Schools were cancelled throughout Thailand last Friday in response to the coup and general turmoil in the country. Many of us were worried that the schools would remain closed until things settled down, but luckily they opened back up today. The military has also seized control of television stations and news sources. If I thought about it too much, I guess I'd be afraid of all of this. I am in a foreign land, after all. The majority has a vastly different culture, language, and set of norms than myself. If I got into any trouble here, chances are that I wouldn't very well be able to talk my way out of it. But then again, I don't think I'll be getting into any trouble here. The protests are far away and are entirely apart  from foreign relations. There are problems here, which won't be solved anytime soon, but they are domestic problems. Thais have so much to sort through  with the military coup that tourists are the least of their worries. Nonetheless, I am keeping a copy of my passport on me at all times. 
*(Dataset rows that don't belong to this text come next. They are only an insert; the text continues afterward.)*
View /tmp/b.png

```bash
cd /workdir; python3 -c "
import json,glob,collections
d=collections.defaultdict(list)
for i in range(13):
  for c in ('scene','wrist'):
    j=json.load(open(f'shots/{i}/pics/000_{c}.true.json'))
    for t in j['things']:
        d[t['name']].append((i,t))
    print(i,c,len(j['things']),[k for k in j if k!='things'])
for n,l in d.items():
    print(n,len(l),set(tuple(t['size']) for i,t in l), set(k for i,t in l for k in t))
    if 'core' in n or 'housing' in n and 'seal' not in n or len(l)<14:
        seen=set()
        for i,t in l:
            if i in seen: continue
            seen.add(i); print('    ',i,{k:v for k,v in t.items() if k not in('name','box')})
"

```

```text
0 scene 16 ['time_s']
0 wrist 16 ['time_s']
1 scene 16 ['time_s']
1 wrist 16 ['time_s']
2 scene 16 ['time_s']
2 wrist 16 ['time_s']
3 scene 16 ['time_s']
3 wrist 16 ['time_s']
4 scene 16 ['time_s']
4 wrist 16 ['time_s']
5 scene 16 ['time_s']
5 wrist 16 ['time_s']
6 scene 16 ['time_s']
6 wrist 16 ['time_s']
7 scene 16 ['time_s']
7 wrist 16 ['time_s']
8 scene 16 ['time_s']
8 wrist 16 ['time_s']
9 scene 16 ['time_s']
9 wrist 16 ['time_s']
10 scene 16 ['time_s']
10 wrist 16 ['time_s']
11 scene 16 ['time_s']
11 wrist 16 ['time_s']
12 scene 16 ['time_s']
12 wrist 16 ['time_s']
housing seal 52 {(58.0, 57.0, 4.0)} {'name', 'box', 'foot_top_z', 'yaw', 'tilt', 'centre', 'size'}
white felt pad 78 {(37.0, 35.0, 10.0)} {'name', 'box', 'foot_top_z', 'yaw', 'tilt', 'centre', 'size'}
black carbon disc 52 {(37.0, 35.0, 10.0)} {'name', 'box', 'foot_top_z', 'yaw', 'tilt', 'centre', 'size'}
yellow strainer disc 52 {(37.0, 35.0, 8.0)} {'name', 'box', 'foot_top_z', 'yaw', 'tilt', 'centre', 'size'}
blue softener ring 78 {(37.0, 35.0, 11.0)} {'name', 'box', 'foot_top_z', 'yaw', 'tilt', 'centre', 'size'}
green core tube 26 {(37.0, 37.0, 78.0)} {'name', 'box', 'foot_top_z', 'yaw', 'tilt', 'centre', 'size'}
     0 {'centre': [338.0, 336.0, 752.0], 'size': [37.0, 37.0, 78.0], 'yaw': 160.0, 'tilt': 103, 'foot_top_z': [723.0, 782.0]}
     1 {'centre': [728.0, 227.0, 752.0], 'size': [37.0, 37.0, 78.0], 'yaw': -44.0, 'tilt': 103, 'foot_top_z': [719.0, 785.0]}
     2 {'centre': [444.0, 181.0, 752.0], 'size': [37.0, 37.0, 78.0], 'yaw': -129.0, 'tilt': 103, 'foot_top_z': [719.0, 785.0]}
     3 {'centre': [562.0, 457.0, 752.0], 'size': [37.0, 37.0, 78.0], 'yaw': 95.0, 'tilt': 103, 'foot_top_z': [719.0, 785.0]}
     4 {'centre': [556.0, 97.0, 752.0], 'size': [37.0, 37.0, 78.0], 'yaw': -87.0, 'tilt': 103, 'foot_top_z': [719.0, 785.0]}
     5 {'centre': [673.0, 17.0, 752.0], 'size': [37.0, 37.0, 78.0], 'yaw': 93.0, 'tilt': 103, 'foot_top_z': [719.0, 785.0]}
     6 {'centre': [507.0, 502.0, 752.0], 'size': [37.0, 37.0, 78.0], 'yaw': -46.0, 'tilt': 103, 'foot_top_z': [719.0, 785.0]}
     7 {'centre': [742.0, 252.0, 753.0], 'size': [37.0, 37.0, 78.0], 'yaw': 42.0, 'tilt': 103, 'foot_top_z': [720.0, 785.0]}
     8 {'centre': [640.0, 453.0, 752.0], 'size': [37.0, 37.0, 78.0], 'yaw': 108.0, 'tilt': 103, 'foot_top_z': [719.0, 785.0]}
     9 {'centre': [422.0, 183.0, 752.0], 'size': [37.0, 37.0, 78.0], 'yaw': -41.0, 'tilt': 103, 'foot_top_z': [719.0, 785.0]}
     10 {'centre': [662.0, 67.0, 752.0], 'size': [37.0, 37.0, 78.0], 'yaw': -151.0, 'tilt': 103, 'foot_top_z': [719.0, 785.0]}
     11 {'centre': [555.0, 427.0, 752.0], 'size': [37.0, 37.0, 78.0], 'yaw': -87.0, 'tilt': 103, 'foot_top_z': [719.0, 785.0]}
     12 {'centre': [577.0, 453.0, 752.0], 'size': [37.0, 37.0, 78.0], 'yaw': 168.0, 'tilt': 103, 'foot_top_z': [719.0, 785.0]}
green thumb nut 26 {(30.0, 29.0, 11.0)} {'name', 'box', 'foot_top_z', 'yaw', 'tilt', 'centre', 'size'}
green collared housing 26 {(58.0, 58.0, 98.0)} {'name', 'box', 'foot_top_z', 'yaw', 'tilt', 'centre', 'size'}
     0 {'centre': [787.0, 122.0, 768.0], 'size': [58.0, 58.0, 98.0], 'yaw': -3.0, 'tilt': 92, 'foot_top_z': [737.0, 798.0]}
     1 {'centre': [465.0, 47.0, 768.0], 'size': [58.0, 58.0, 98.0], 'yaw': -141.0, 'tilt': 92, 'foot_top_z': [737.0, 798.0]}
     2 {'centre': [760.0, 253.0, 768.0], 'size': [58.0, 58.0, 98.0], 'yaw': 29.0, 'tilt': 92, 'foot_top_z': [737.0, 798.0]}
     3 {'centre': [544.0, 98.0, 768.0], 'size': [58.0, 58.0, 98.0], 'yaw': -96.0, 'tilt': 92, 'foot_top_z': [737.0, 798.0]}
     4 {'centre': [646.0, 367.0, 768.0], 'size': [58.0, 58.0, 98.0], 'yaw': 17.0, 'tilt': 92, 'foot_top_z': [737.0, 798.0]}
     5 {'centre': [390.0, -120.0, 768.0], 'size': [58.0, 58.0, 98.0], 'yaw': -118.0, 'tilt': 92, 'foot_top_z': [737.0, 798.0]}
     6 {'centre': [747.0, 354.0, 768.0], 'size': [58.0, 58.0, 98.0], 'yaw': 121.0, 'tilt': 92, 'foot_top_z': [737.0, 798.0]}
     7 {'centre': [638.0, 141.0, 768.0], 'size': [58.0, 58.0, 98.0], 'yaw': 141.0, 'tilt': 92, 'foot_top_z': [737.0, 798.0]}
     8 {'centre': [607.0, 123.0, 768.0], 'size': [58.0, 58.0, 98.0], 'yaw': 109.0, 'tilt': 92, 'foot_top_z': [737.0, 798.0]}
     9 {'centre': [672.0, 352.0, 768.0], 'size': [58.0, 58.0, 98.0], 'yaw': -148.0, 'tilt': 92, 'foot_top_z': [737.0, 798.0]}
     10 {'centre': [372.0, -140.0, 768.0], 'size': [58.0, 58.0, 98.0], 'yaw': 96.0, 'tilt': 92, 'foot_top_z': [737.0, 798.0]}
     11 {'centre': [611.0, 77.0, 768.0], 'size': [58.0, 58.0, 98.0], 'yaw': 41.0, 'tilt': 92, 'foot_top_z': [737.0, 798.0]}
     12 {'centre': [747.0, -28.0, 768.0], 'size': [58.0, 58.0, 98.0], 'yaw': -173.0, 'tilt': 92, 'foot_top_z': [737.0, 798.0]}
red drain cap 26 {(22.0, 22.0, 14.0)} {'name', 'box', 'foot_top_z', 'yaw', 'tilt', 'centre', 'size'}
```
A resolution is not close at hand; the red-shirts, supporting the most recent prime minister, blockade every attempt at a new election while the yellow-shirts refuse to settle for anything less than a newly elected government. The general population here is entirely more passionate about their politics than I've ever seen in the US. Of course, there was the occupy movement a couple of years ago, but that fizzled and faded without any real reform. It's inspiring to see that people care so deeply about the happenings of their government. It almost makes me want to start voting in any upcoming elections. I'll only be here for another three weeks, and the conflict will undoubtedly continue long after I'm gone. The country is still beautiful and the people still incredibly welcoming, but an uprising of this nature is bound to have a lasting impact. I wish I had been able to travel under better circumstances, but hey, how many people can really say that they were in Thailand for the 2014 military coup?